Donald? Donald is Dad’s lawyer.
“Talk to Donald? About what?” There’s a pause that really isn’t all that long, probably, but my father’s behavior has managed to marinate the seconds in trepidation. “Dad, what is it?”
“We had an investigator look into Tag. Just as a precaution.”
My heart sinks. I can feel it thumping in the pit of my stomach, stirring up enough dread to make me queasy.
“And?”
“One of the first things that he found was a tie to a shell corporation. The same corporation that tried to buy Chiara.” I say nothing. My mind is spinning too fast for me to respond to him right away. “We refused, of course, but he must’ve hired someone who knew his way around business holdings because he somehow managed to discover that neither me or my company holds the majority of the interest in Chiara.”
“Wait. What? You don’t hold the . . . Then who does?”
“You do. I put sixty-two percent of the stock in your name when you were just a little girl. When I saw how much you loved it there, I wanted it to be part of my legacy to you, and part of your future. She was to be a gift to you on your wedding day. I didn’t mention it because, obviously, you didn’t marry someone I approved of, but it seems he already knew. The second offer, that time from another shell company between him and someone named Kiefer Rogan, was directed to you as the primary shareholder. But still, he didn’t give up. He just changed his tactics.”
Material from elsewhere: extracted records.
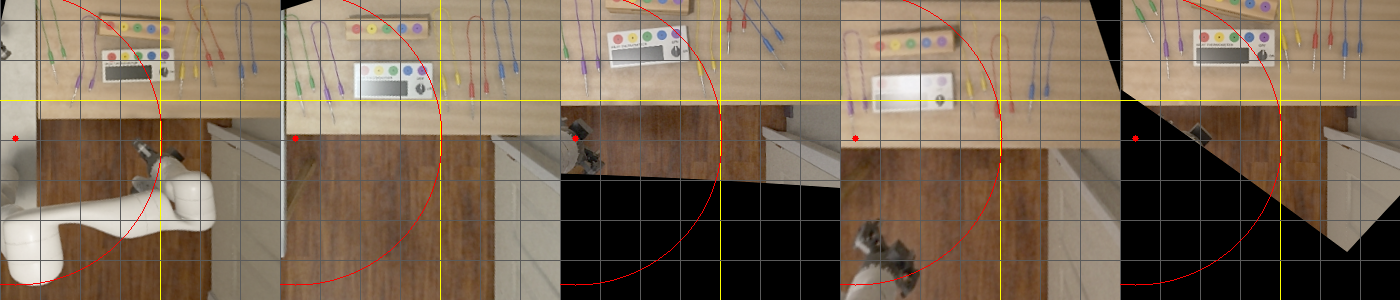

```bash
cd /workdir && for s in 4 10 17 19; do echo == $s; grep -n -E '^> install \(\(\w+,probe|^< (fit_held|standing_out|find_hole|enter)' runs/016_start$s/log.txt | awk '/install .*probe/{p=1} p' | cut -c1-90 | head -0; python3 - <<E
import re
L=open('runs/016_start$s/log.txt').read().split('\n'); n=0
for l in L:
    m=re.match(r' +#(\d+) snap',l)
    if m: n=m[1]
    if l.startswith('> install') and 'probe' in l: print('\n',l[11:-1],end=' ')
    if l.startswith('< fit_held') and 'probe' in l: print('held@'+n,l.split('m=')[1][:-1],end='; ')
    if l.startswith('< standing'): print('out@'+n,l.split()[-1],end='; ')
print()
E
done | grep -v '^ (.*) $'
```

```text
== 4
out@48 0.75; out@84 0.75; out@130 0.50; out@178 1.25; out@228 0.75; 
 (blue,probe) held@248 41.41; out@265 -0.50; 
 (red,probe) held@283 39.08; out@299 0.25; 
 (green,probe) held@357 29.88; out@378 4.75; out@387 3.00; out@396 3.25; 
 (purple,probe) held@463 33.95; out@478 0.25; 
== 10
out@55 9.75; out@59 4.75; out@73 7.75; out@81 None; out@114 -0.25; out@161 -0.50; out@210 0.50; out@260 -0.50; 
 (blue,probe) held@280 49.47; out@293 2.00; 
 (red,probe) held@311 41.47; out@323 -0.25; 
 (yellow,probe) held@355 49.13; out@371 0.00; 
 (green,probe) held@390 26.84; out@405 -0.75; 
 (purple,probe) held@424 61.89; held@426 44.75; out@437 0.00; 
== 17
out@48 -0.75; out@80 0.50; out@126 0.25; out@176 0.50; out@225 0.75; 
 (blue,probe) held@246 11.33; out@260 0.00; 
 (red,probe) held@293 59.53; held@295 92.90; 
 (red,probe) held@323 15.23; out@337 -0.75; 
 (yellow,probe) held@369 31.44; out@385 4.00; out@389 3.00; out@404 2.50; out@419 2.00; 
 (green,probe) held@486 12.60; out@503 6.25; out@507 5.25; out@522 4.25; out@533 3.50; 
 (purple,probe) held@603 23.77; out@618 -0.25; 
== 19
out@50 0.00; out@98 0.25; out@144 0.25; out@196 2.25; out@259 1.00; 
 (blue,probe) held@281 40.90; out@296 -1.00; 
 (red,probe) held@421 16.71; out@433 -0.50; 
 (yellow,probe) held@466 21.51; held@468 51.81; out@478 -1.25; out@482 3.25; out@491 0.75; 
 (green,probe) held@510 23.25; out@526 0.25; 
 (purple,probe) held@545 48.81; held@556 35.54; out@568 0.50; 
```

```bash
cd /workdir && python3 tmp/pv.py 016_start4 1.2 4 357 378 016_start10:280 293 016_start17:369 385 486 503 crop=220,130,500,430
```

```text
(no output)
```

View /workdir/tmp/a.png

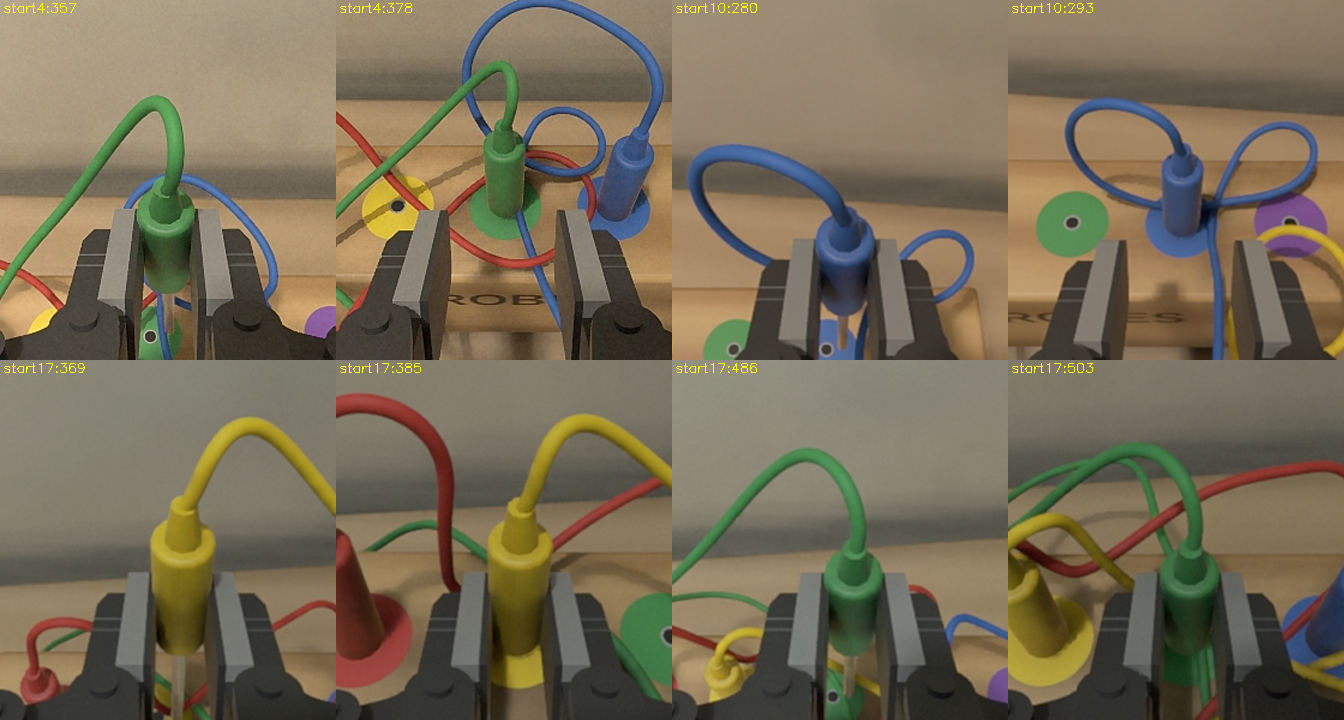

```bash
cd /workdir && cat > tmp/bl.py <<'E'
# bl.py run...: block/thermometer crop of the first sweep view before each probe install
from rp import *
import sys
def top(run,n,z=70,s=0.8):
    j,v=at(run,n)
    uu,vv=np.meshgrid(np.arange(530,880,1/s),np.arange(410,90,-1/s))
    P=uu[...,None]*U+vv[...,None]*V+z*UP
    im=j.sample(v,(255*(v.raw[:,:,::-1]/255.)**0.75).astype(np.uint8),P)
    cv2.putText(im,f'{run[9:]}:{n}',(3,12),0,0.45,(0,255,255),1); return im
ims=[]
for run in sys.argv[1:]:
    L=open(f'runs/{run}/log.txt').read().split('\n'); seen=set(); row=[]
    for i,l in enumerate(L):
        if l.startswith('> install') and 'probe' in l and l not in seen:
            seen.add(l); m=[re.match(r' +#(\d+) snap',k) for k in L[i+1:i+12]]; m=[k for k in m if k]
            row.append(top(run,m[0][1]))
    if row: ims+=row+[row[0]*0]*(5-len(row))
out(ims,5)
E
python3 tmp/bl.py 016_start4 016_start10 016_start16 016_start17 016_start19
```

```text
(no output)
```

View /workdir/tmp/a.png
“Dad, what are you saying?”
“I’m saying that Tag tried to buy Chiara. And I’m saying that when his offer was refused a second time, he didn’t give it up. He found a way to get it anyway. By marrying for it.”
My head is pounding so hard I have to sit down and rest my head in my hand. I know what he’s getting at. The knowledge of it, the understanding of it is glaring at me, laughing at me, screaming at me like a living presence in the room. A cruel, vicious, inescapable presence that lurks in every dark, dusty corner.
“Are you absolutely certain about this, Dad? I mean, I know you don’t approve of Tag, but—”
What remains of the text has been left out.